El masaje es una técnica terapéutica que ha madurado en las últimas décadas. Ya en el año 430 a. C. Hipócrates, padre de la medicina, discutiendo el tratamiento de un hombro dislocado, luego de reducirlo, dijo: "Y es necesario friccionar el hombro con delicadeza y suavemente".
Pero sólo se puede practicar teniendo conocimientos, porque cosas que tienen el mismo nombre no producen los mismos efectos; por ejemplo, el masaje puede afirmar una articulación que está muy suelta, o aflojar una que está muy dura.
Gracias a los numerosos aportes realizados por médicos, fisioterapeutas, masajistas, etc., cada vez se torna más necesario realizarlo. Estos profesionales se han dedicado a estudiar el mecanismo y efecto del masaje. Últimamente es una terapia muy importante y fundamental en todo programa de rehabilitación, siempre que se desea obtener efectos terapéuticos sobre las estructuras musculares esqueléticas.
De los masajes clásicos conocidos en la medicina occidental por las escuelas suecas de Ling y otros, se ha pasado en los últimos tiempos a otras modalidades y técnicas, que si bien tienen mucho de la anterior escuela, ya no se relacionan tan directamente.
Tomemos como ejemplo, el "masaje transverso profundo" como es el método del Dr. Cyriax: F.T.P. (Fricción Transversa Profunda), técnica que permite llegar a planos profundos para aliviar, brindando una analgesia en partes blandas lesionadas que perturban el movimiento y producen gran dolor.
Con este masaje en las regiones lesionadas que impiden la movilidad normal, el paciente siente el toque del dedo del terapeuta, produciéndose un contacto que, al deslizarse con la piel por medio del tejido celular subcutáneo, provoca dolor pero luego viene la calma. Por este efecto analgésico, algunos autores lo han llamado "fricción profunda", o "movilización transversa profunda".
Los resultados radicarían en proporcionarle al paciente movimientos terapéuticos en zonas pequeñas, donde el dolor ha producido un traumatismo o un movimiento forzado. Lo más importante de esta técnica es permitir nuevamente la movilidad sin dolor en los músculos, tendones, fascias y ligamentos.

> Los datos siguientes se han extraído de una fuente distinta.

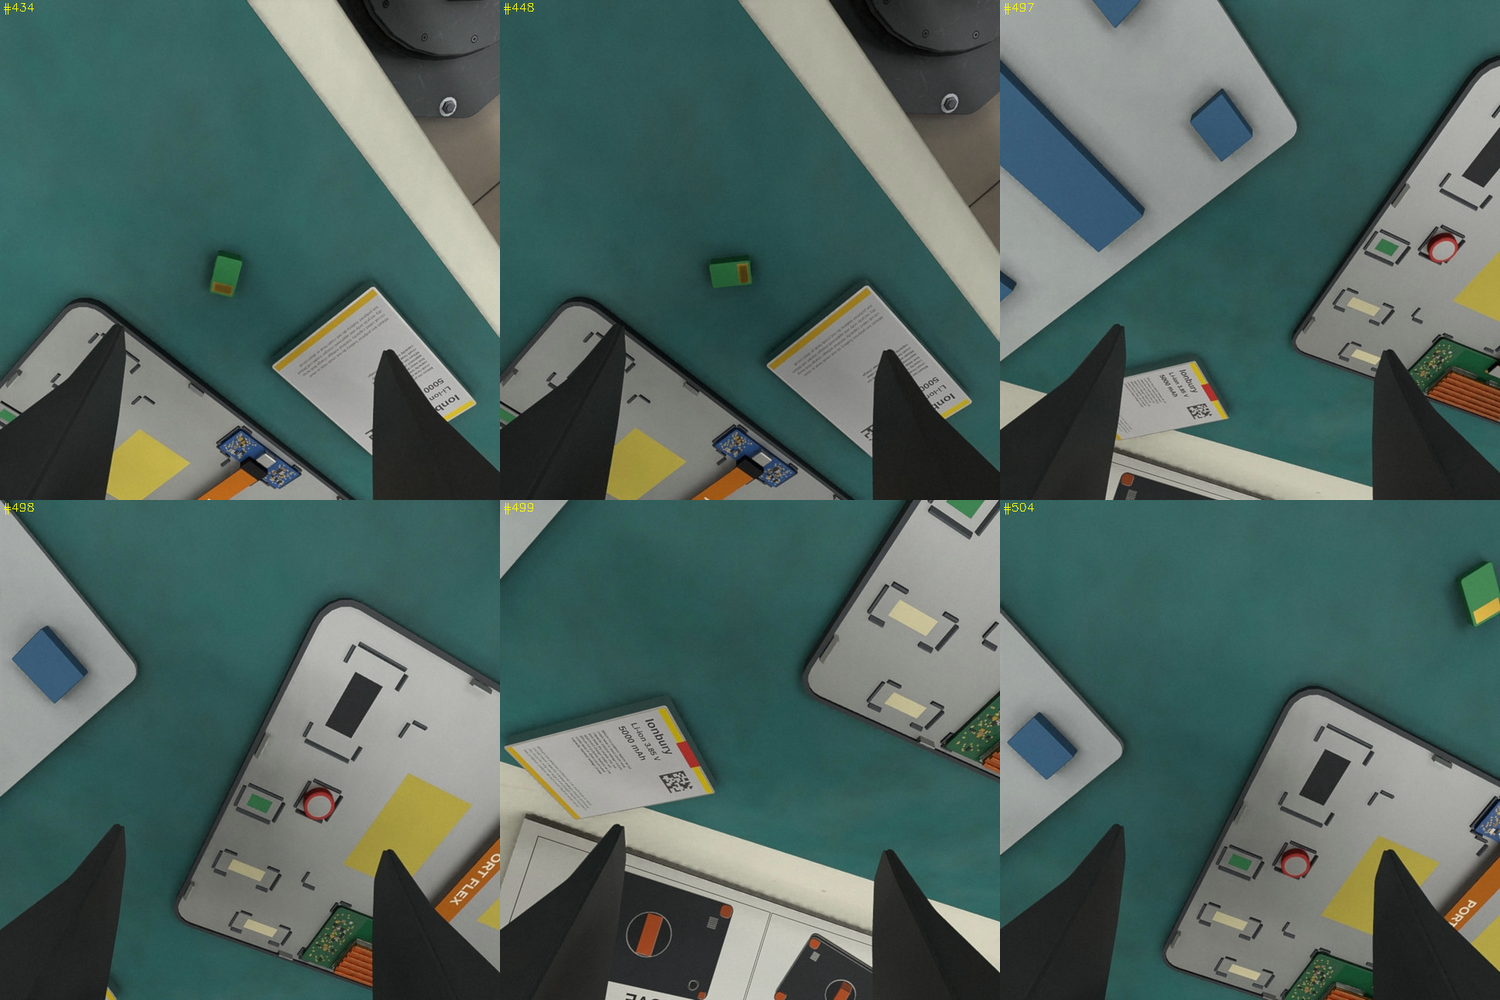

Como indica el Dr. Cyriax, el tratamiento se basa lógicamente en tres principios que considera irrecusables:
1) Todo dolor proviene de una lesión.
2) Todo tratamiento debe llegar a la lesión.
3) Todo tratamiento debe ejercer un efecto beneficioso sobre la lesión.
Este masaje debe ser aplicado transversalmente al tejido lesionado en pequeños espacios, a diferencia de otros masajes donde respetamos el trayecto vascular y se realiza en forma longitudinal, paralelo a las fibras musculares.
El Dr. Cyriax nos enseña a aplicar la técnica, luego de un exhaustivo diagnóstico médico. Este tema es importante, porque en nuestra profesión nos encontramos con patologías difíciles de solucionar.
Además, debemos conocer plenamente la anatomía del ser humano. La piel, por ejemplo, es un órgano sensorial, por lo cual percibe la presión terapéutica, entre otras cosas, y distribuye el beneficio del masaje, ayudando a rehabilitar las zonas afectadas.
En este tratamiento es necesario tener en cuenta:
1. El diagnóstico médico,
2. Nuestros conocimientos sobre anatomía
3. Masaje para saber qué manipulaciones utilizar.